Last June, the progressive blogosphere erupted in outrage over an article I published in the Washington Post on marriage and domestic violence. Much of the outrage was understandable, as the first headline the Post ran was inflammatory, inaccurate, and unapproved by me:
But some of the outrage directed towards the article focused on the conclusion that Robin Fretwell Wilson and I drew about the connection between family structure and the safety of women and children. We pointed out the data show that women and children are much less likely to be the victims of violence when they are living in an intact marriage: “Married women are notably safer than their unmarried peers, and girls raised in a home with their married father are markedly less likely to be abused or assaulted than children living without their own father.”
This conclusion, and the substance of our article, raised the ire of Mona Chalabi at FiveThirtyEight, who wrote that we “misused the data on violence against women.” Our sins? We reported a Department of Justice study showing that married women are markedly less likely to be the victims of intimate partner violence than are single women and women living in “other household” arrangements, and another DOJ study that found that never-married women are almost four times more likely to be victims of violent crime, compared to married women.
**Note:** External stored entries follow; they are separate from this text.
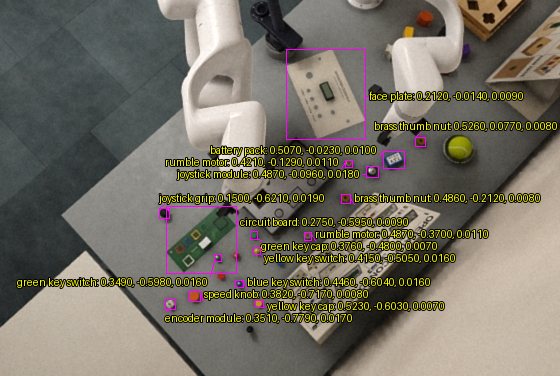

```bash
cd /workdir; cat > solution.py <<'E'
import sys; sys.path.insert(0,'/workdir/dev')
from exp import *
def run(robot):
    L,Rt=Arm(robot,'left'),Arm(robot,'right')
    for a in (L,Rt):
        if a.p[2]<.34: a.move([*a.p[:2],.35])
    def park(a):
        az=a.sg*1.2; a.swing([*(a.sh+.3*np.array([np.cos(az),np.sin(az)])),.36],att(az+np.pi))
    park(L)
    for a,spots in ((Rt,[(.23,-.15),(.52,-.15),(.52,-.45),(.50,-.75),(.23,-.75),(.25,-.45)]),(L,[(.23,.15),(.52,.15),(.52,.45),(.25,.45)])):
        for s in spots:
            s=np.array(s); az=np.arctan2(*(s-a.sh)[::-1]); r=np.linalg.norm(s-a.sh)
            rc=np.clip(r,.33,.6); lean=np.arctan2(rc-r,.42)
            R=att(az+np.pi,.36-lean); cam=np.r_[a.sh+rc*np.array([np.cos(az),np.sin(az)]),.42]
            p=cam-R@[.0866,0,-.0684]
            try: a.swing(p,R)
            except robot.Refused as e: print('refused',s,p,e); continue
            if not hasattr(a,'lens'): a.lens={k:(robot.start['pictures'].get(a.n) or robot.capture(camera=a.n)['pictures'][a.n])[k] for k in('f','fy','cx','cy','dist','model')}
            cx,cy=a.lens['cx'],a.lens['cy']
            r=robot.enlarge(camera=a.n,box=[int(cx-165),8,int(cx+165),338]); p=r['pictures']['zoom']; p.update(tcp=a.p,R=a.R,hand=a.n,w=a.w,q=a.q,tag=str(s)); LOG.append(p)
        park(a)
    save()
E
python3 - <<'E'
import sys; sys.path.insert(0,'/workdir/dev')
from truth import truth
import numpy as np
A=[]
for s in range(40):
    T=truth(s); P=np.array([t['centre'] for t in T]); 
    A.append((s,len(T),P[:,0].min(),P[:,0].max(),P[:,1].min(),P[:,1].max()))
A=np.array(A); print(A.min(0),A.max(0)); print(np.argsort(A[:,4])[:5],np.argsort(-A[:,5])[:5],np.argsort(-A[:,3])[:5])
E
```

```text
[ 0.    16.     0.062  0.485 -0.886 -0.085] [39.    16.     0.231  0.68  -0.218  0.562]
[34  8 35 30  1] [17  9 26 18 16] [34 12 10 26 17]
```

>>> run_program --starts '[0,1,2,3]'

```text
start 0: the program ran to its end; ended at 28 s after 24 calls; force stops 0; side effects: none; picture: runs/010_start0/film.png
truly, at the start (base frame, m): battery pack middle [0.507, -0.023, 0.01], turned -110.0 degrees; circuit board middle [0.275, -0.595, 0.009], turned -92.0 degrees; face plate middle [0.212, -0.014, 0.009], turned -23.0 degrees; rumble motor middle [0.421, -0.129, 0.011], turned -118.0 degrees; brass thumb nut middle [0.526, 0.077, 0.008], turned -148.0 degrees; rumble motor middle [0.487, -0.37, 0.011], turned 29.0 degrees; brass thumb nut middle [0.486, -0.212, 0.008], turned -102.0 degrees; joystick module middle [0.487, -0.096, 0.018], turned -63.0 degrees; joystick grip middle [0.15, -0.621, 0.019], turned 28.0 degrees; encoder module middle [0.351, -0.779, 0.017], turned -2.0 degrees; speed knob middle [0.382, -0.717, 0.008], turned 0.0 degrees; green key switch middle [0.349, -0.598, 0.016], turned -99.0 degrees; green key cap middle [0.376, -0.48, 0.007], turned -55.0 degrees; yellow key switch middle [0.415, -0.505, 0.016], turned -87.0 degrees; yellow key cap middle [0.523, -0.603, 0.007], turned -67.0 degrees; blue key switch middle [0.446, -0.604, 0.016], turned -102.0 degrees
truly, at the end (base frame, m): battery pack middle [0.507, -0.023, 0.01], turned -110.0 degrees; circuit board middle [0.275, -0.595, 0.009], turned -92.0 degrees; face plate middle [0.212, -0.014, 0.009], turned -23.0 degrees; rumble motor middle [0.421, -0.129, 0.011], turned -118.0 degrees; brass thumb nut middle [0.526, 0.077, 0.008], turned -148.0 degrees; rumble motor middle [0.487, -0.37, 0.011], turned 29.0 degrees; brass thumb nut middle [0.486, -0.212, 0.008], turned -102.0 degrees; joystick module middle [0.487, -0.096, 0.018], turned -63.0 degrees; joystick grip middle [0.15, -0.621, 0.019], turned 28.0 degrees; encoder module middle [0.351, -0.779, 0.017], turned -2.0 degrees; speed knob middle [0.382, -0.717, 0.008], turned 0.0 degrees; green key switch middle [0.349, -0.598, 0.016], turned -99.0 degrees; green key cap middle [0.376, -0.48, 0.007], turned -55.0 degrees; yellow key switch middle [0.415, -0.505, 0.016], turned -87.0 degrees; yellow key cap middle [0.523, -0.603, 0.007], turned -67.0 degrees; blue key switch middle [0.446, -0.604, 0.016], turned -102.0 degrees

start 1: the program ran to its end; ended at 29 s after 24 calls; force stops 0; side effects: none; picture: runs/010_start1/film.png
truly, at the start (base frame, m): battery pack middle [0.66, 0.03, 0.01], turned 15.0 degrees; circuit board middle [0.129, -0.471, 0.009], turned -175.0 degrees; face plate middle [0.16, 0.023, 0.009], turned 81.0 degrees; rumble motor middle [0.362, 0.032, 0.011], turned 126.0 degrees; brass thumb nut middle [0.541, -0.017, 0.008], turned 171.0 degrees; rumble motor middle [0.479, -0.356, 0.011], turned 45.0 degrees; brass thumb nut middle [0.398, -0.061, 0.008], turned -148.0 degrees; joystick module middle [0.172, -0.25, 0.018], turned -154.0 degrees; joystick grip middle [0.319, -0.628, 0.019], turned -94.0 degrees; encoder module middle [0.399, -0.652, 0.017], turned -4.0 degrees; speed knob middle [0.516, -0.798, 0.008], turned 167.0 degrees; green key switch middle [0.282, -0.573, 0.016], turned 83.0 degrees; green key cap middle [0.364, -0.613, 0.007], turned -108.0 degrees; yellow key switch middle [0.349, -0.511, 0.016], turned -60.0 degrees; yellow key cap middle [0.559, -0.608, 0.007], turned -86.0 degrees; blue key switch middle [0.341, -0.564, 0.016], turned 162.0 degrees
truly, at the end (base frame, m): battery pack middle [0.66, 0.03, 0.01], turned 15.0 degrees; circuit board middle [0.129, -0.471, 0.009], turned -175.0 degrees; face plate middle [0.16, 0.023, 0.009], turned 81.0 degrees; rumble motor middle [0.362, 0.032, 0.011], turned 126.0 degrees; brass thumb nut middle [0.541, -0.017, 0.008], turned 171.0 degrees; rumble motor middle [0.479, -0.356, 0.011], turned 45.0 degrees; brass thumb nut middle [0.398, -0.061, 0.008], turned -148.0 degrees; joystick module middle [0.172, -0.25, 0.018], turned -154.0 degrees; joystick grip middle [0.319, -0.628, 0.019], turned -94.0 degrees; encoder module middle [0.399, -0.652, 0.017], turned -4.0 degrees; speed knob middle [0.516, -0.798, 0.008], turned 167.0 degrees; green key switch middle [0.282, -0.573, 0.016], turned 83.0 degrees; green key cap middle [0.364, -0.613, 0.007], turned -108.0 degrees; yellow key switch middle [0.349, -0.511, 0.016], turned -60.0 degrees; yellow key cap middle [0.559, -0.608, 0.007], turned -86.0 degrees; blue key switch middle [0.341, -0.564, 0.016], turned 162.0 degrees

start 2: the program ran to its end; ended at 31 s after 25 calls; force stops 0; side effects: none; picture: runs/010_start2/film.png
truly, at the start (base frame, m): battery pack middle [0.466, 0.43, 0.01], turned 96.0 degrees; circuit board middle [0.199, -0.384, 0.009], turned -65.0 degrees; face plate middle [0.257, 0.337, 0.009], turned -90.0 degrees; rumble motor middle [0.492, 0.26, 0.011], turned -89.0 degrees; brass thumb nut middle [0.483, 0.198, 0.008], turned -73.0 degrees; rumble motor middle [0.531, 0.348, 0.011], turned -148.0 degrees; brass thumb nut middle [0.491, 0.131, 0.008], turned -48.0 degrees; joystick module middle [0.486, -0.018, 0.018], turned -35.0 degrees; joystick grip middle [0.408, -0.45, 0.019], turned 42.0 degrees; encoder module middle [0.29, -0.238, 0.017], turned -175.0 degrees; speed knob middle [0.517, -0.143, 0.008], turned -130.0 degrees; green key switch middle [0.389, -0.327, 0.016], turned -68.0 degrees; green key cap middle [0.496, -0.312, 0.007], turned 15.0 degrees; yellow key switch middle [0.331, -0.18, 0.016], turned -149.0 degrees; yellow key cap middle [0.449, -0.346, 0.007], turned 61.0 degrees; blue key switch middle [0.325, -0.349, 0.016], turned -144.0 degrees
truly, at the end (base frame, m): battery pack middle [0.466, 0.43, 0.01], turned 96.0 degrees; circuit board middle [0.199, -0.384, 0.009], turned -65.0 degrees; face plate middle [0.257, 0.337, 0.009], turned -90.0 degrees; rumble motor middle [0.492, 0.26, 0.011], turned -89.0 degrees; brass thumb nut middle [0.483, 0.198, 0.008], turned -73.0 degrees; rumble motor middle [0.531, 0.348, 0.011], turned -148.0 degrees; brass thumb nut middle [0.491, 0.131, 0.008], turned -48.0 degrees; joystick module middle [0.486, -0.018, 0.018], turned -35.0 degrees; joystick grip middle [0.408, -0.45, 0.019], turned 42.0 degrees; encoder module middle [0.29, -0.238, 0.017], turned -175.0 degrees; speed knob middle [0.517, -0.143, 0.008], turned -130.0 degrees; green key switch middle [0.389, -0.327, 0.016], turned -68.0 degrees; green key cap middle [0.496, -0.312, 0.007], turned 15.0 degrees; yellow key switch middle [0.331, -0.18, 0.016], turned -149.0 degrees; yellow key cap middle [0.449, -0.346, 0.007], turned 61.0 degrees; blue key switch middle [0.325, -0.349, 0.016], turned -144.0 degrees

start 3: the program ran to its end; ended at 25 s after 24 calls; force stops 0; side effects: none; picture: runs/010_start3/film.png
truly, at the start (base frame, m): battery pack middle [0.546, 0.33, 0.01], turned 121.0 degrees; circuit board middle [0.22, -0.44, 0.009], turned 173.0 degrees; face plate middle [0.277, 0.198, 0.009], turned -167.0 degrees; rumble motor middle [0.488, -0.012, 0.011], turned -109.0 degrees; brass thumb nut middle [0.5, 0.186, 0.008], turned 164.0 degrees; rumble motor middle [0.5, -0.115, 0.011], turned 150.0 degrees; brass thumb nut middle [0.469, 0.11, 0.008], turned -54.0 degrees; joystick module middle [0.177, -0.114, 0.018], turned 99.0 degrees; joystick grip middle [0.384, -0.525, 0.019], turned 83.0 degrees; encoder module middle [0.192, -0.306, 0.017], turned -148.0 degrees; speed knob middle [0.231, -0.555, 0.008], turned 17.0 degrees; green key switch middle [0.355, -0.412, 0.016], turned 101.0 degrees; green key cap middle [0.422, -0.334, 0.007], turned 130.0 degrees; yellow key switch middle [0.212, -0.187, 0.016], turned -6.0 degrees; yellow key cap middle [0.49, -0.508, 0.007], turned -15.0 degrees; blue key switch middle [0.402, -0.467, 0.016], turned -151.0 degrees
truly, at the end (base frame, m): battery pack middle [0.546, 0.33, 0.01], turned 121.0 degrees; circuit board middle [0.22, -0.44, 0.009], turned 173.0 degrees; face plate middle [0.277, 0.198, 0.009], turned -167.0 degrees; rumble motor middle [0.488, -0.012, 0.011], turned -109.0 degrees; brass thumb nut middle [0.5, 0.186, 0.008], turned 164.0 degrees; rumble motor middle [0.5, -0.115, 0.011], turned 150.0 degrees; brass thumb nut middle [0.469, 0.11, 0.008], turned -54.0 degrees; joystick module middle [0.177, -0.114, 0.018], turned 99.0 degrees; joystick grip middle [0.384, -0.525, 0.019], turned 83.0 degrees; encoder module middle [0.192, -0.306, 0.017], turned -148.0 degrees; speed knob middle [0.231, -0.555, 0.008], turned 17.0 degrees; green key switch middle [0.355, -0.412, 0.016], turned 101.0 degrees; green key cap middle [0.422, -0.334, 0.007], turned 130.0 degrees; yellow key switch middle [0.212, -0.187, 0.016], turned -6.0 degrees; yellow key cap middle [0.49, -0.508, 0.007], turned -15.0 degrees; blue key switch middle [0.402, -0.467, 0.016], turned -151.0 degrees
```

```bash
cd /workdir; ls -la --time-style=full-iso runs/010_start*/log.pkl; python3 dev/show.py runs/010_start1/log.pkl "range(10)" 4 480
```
The problem with featuring this research, according to Chalabi, was that we did not qualify it by acknowledging that other factors such as “education, income and race could also partly explain trends in intimate violence” and even confound the link between marriage and women’s safety. Forget, for a second, that reportage and commentary on bivariate relationships is now a staple of explanatory journalism (e.g., Vox’s recent report on racial disparities in police shootings). Let’s just take Chalabi’s critique at face value: Is it possible that dramatic differences in domestic violence associated with marital status are really just a consequence of underlying socioeconomic differences between married women and unmarried women—for instance, that married women tend to be better educated and better off than their unmarried peers?
Data Indicates Marriage Itself Makes a Major Difference
Not likely, judging by an article posted yesterday at Family Studies by Nicholas Zill, a psychologist and the founding executive director of Child Trends. Using data from the 2011-12 National Survey of Children’s Health, which surveyed more than 90,000 parents of children aged 17 and under, Zill reports that domestic violence is much lower in families headed by intact, married parents. The figure below shows differences, by family structure, in the odds that parents reported that their child had ever seen or heard “any parents, guardians, or any other adults in the home slap, hit, kick, punch, or beat each other up,” after adjusting for differences in the sex, age, and race or ethnicity of the child, as well as family income, poverty status, and parent education.
So, even after controlling for Chalabi’s pet variables—“education, income and race”—Zill finds that homes headed by never-married, separated, or divorced mothers are about five times more likely to expose children to domestic violence, compared to homes headed by married, biological parents. What’s more: family structure outweighs education, income, and race in predicting the odds that children witness domestic violence in the home.
To be sure, Zill’s new analysis does not cover childless women, and the question posed in this survey does not specifically focus on violence against women in the home. But Zill’s article tells us that American mothers and children are much more likely to live in violence-free homes when the mother is married to the father of her children. This relationship holds even after taking into account the confounding variables Chalabi was most concerned about. So, at least judging by what’s happening in American families, this new study provides yet more empirical evidence in support of the thesis that married homes are safer.
Marriage Even Matters More than Money
The close correlation between marital status and violence in the American family does not prove that marriage makes families safer. As Wilson and I noted in The Washington Post: “part of the story is about what social scientists call a “selection effect,” namely, women in healthy, safe relationships are more likely to select into marriage, and women in unhealthy, unsafe relationships often lack the power to demand marriage or the desire to marry. Of course, women in high conflict marriages are more likely to select into divorce.” In other words, high-quality relationships are more likely to turn into marriages and steer clear of divorce court.
But it’s also likely that at least part of the story here is causal. That’s because, as we also pointed out in the Post: “men tend to settle down after they marry, to be more attentive to the expectations of friends and kin, to be more faithful, and to be more committed to their partners—factors that minimize the risk of violence.” It’s also the case that the family instability and low commitment associated with forming families outside of marriage—often, now, in a cohabiting relationship—generates its own conflictual dynamics. Research from the University of Chicago has found, for instance, that jealousy and violence are more common among cohabiting couples than married couples in the United States.
The bottom line: this new study provides yet more evidence that violence against women (not to mention their intimates and children) is markedly rarer in families headed by married parents regardless of how well-off or well- educated mom is. We can speculate about the precise mechanisms—is it the commitment, the stability, the mutual support, the kinship ties, or the sexual fidelity marriage fosters more than its alternatives?—that accounts for this empirical link. But what should be clear to analysts willing to follow the data wherever it leads is this: a healthy marriage seems to matter more than money when it comes to minimizing the scourge of domestic violence in American families.